The Londesborough Arms is a historic building in the town centre of Tadcaster, in North Yorkshire, in England.

By the Georgian period, The White Horse on Bridge Street was Tadcaster's most important coaching inn. With the construction of the railways, the trade of the inns fell, and in 1841 the inn closed, and was converted into three houses. In 1855, Albert Denison, 1st Baron Londesborough, wished to establish a hotel in the town, to put up his guests. He purchased the property, recombining the houses to create the Londesborough Arms hotel.

From 1875 to 1877, the town's Anglican services were held in the hotel, while St Mary's Church was being rebuilt. The hotel remained open until 1976, when it was purchased by Samuel Smith Old Brewery. The building was combined with the neighbouring Old Town Hall, and converted into offices for the brewery. In 1985, it was Grade II listed.

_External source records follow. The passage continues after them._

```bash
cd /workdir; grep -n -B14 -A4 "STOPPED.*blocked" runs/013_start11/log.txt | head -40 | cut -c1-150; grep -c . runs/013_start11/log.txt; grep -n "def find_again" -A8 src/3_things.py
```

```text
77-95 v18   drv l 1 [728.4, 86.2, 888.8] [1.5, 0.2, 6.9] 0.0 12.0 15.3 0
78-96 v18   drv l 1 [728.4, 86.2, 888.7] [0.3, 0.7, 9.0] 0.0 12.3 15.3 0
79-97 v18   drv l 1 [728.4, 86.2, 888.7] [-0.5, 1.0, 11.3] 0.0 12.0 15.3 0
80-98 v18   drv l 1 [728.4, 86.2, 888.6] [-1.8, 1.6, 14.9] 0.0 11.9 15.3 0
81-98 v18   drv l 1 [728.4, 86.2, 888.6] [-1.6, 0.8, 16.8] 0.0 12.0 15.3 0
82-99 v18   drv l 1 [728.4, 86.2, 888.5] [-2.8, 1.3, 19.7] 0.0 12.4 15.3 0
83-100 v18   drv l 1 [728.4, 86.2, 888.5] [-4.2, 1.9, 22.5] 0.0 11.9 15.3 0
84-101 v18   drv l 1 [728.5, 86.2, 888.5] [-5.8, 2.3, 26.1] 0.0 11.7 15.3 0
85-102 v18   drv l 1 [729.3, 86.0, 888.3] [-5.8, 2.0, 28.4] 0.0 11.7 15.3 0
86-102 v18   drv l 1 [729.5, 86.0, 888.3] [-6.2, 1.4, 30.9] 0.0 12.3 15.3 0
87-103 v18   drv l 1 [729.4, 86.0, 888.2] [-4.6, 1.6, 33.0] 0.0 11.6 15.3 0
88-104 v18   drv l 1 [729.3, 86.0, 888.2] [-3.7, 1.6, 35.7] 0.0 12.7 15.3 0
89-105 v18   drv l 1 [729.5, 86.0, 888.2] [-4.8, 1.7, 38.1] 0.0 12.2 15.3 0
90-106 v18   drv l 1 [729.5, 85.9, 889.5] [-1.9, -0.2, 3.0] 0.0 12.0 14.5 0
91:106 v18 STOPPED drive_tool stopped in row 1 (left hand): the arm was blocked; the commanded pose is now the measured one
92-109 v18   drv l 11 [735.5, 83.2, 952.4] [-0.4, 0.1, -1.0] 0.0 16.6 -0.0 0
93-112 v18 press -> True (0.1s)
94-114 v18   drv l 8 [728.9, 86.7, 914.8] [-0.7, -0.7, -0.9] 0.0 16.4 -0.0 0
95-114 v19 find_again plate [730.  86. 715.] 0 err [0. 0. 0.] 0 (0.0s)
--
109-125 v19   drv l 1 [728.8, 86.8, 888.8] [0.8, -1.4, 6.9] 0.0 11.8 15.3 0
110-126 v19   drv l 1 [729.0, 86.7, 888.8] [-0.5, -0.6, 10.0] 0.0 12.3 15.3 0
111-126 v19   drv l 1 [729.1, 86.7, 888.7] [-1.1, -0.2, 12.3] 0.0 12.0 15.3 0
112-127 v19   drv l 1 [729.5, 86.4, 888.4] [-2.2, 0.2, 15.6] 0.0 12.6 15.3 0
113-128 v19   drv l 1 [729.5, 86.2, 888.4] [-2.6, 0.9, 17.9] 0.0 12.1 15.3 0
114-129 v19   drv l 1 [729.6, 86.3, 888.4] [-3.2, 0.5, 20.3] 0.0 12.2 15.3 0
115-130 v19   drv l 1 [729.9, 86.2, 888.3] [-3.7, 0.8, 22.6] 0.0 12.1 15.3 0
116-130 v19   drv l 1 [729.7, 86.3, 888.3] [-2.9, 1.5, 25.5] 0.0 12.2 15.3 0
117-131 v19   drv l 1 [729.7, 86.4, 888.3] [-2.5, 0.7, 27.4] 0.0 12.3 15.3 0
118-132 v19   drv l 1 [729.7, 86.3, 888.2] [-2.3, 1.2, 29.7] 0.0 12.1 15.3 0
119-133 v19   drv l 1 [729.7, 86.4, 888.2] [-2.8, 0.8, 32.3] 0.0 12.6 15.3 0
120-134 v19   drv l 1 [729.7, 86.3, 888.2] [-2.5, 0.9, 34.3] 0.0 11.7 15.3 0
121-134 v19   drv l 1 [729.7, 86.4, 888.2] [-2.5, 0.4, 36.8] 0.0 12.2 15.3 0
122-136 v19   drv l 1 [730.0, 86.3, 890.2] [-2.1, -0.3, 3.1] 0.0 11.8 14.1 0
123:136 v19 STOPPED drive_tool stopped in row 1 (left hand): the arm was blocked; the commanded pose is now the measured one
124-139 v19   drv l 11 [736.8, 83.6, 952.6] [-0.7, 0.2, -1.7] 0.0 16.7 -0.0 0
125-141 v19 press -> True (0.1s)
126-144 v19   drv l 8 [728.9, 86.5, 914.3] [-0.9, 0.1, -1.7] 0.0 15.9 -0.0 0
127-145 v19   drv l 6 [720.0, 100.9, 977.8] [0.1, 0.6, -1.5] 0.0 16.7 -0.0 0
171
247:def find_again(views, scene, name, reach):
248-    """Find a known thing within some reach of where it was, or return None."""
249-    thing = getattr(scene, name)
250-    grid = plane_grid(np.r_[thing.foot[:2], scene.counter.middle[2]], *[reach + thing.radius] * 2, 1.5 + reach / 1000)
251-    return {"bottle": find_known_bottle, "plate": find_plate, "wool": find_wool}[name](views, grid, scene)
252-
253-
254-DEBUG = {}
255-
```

The building is late 18th century, with 19th-century alterations. It is built of brick, with stone dressings and a slate roof. It has three storeys and is three bays wide, with a central entrance. It has double doors, below a fanlight, with a frieze and cornice, and the brewery logo in wrought iron above. The outer bays are canted, and there are chimney stacks at each end of the building. Inside, there is a central hallway with an 18th-century staircase, and two ground floor rooms have elaborate 19th-century mouldings.